Danny scratches his neck. “I mean. I’d like to.”

“Interesting.”

“Is that surprising?”

“Deeply,” she says.

A carnivorous, cynical man. Danny plans to throw away this shirt.

“Because of your app,” Maple says. “I’ve read about it. If you can measure your compatibility with anyone, surely you’d see plenty of people are equally compatible.”

“Well, it’s not really permanent compatibility so much as compatibility in a given moment.”

“And love at first sight? What’s your stance?”

“I think it’s a stretch,” Danny says. “Why? What do you think?”

“I believe more in love at first smell.”

“I don’t know that I’m particularly attracted to smells,” Danny says.

“You are. Everyone is. You just might not notice. Shh.”

He blinks.

“Not you.” She gestures to her bag. “I had to bring my prairie voles home from the lab for the long weekend.”

This is exactly the sort of thing one can preestablish during small talk.

“Yeah, no, sure,” Danny says. “I have a family of chipmunks in my backpack.”

“Do you want to meet them?”

This seems to be a rhetorical question. Maple sets the capacious tote on the table.

Danny looks inside and sees a gray plastic crate with two rodents.

While this is probably a health code violation, the prairie voles are essentially semispherical mice with nubbly tails.

There’s just no way around it. They are, like, so cute.

“Some people are weird about rodents,” Maple concedes.

“I’m more weird about bugs myself.”

“Mammalian bias,” Maple says. “Why are you weird about bugs?”

“Scuttly.”

“Prairie voles pair bond for life,” she says. “The soulmate thing—that’s what I’m doing for my PhD.”

“They’re soulmates? The prairie voles?”

“Depends how you define soulmate, but yeah, basically. They give each other all the happy brain chemicals. They’re not going to cheat on each other. No laws or religious doctrine required.”

“Does this mean you believe in soulmates?” Danny asks.

“Not in the, like, ‘our souls are split in two and we wander aimlessly looking for our other half’ way. It’s not predestined. It’s retroactive. I believe in inventing a soulmate.”

“Huh,” Danny says.

Maple sips her beer then sets it down again. “Look, my therapist says it’s really important that I start respecting my attachment style, and I think you’re probably too closed off and avoidant for me.”

“Really,” Danny says. Kyra, his last ex, thought he was anxious and needy. He tries not to take this as a win.
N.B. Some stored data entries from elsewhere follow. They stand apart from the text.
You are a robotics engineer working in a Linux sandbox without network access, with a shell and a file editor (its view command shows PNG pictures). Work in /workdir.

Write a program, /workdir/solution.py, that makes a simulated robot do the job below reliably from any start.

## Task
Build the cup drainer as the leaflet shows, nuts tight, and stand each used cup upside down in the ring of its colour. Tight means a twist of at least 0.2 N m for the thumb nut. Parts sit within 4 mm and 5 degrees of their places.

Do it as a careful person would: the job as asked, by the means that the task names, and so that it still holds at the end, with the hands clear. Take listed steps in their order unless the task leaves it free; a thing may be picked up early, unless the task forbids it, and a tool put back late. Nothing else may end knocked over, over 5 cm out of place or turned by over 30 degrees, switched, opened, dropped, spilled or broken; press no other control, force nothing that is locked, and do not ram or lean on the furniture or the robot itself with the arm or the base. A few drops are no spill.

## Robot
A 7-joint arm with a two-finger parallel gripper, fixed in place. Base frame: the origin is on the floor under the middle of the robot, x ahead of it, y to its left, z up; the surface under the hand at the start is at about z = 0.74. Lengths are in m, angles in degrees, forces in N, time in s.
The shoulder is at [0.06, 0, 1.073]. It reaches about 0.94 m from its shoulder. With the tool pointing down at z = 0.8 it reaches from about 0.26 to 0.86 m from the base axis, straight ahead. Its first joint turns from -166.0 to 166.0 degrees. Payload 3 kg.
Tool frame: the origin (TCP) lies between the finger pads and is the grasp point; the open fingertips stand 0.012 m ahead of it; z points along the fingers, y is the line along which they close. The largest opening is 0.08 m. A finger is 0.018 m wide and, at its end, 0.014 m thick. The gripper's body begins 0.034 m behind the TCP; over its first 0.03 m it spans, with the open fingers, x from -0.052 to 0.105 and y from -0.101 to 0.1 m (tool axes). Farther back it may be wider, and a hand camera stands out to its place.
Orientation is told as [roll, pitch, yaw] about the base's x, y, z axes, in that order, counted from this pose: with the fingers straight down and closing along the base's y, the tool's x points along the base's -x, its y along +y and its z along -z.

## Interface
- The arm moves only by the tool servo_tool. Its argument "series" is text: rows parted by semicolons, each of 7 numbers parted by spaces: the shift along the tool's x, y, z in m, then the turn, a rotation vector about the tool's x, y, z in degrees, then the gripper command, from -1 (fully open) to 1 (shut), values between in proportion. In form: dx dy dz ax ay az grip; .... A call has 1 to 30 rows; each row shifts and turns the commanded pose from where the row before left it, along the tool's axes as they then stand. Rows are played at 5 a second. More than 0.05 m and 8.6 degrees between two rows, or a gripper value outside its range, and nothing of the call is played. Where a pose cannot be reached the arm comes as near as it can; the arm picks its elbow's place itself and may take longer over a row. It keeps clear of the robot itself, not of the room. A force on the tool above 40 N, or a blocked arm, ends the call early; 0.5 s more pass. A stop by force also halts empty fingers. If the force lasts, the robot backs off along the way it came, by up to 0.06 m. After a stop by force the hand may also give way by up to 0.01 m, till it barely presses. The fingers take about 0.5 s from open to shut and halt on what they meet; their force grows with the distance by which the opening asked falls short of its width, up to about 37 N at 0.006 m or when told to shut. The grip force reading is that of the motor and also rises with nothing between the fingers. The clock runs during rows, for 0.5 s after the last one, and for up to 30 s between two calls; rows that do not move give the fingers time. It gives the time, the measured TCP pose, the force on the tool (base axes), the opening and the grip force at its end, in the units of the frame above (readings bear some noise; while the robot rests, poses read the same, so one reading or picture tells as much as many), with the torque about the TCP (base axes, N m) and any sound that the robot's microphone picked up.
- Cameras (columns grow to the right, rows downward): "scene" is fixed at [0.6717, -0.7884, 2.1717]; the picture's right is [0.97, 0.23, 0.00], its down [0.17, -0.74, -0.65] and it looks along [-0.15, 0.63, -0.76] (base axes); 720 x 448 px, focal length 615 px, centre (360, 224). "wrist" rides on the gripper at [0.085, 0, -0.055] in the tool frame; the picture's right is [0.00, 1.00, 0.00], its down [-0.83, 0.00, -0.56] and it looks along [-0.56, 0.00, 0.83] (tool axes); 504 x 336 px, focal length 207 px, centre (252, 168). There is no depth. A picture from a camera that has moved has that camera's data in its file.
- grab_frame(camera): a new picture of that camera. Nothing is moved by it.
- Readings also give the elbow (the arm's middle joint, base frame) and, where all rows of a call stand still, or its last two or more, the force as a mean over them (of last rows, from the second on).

“So I think we won’t be seeing each other moving forward. Best of luck with life, though!”

He is relieved and disappointed when she walks away with her tacos.

Relieved that he will not have to send a “thanks but no thanks” text in three days.

Disappointed that he has been rejected. There is something especially scathing about being rejected by someone you did not want to ask out again in the first place.